Alors au lieu de jouer en hauteur, il a choisi de frapper à ras de terre pour qu'elle fuse. Mais la partie où se tenait le gardien n'était pas mouillée. Alors quand (Hans-Jörg) Butt a essayé de se saisir du ballon, il a perdu de la vitesse et ça l'a perturbé. On avait vu cela la veille, à l'entraînement. On avait vu que l'herbe était haute.

Cinq minutes plus tard, votre compatriote Lucio égalise pour Leverkusen...
Oui, on peut dire que notre joie a été de courte durée. Ils ont marqué sur un coup franc. Ce sont des choses qui arrivent en finale. En outre, je pense que cette finale a été plus dure que celle contre la Juventus ou Valence. On est tombé sur une équipe qui défendait très bien et qui nous a vraiment posé des problèmes. Pour moi, c'était la finale la plus dure.

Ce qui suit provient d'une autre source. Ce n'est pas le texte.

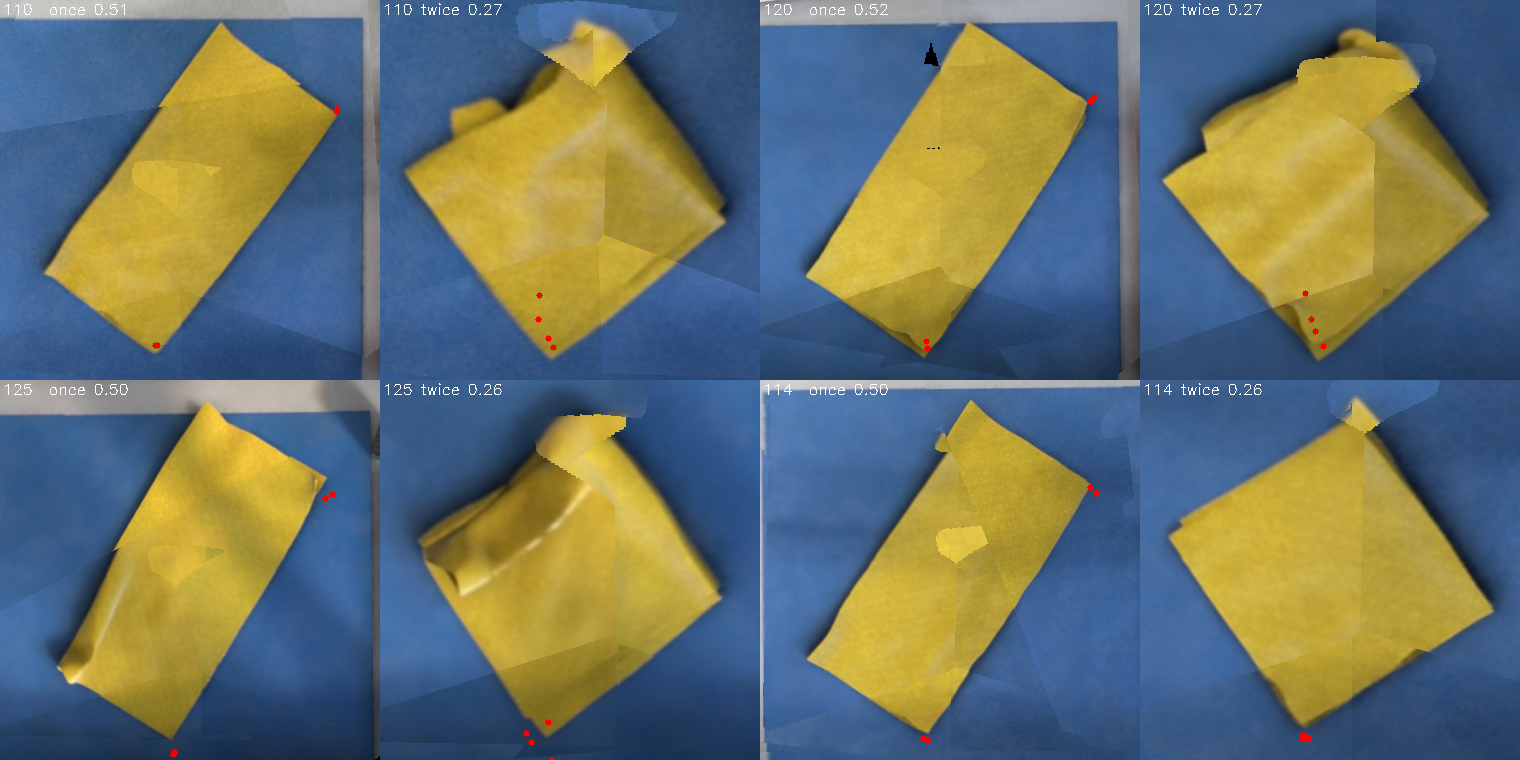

La volée de Zidane en 2002, sous tous les angles

Parlons de ce but de Zidane (la fameuse volée de Hampden Park)...
Je ne peux pas parler du but, je ne peux que parler du centre (rires, centre que Roberto Carlos a donné à Zidane)

Pas mal de gens ont dit que c'était un mauvais centre. Pour moi, c'était parfait. Assez haut pour que Zizou ait le temps de se placer à la réception avec son pied gauche. Il n'aurait pas pu le reprendre du droit. Il a marqué un superbe but, mais n'oublions pas la passe.

Je n'avais pas d'autre choix car il y avait un joueur de Leverkusen à mes trousses, je n'ai pas eu le temps de contrôler. Je centre donc de volée et, franchement, je ne sais pas où est Zizou à ce moment-là. J'ai vu juste un maillot blanc venir vers moi (...). J'ai voulu la mettre dans la surface et l'un des meilleurs joueurs au monde était là.

Comment étaient les préparations de ces matches de Champions League ?
Les préparations pour les matches de Champions League sont particulières. Une fois que le match de Liga est terminé, on commence à se préparer pour la Champions League, la première chose qui change, ce sont les ballons. Quand vous voyez les ballons avec les petites étoiles de la Champions League tout de suite vous vous dites : "Oh ! Cela va être une semaine différente".

Vous savez que vous allez rencontrer des joueurs d'un autre pays, dans une ambiance différente, dans votre tête de joueur, vous cherchez à élever le niveau pour répondre présent dans ce défi. Le repas sont différents, les causeries sont différentes, l'ambiance est différente.

Superbes buts de la saison 1997/98

Même ce que vous mangiez était différent ?
La plupart du temps oui, parce que personne n'a le cœur à manger, ce que tout le monde veut, c'est se retrouver sur la pelouse. Au déjeuner, on se mettait par groupes de six ou sept pour bavarder. Personne ne voulait vraiment aller faire la sieste. On voulait juste accélérer le pendule pour être à l'heure du match.

Au final, vous voilà donc avec trois victoires en Champions League, ce qui est tout de même rarissime (le record est de 6 pour Francisco Gento, autre joueur du Real)...
Oui, je faisais partie d'une équipe qui a écrit l'Histoire en ramenant le trophée au club. Bien sûr, remporter la Liga, c'est important, mais quand vous parlez de compétitions européennes, l'UEFA Champions League est celle qui vient en premier à l'esprit.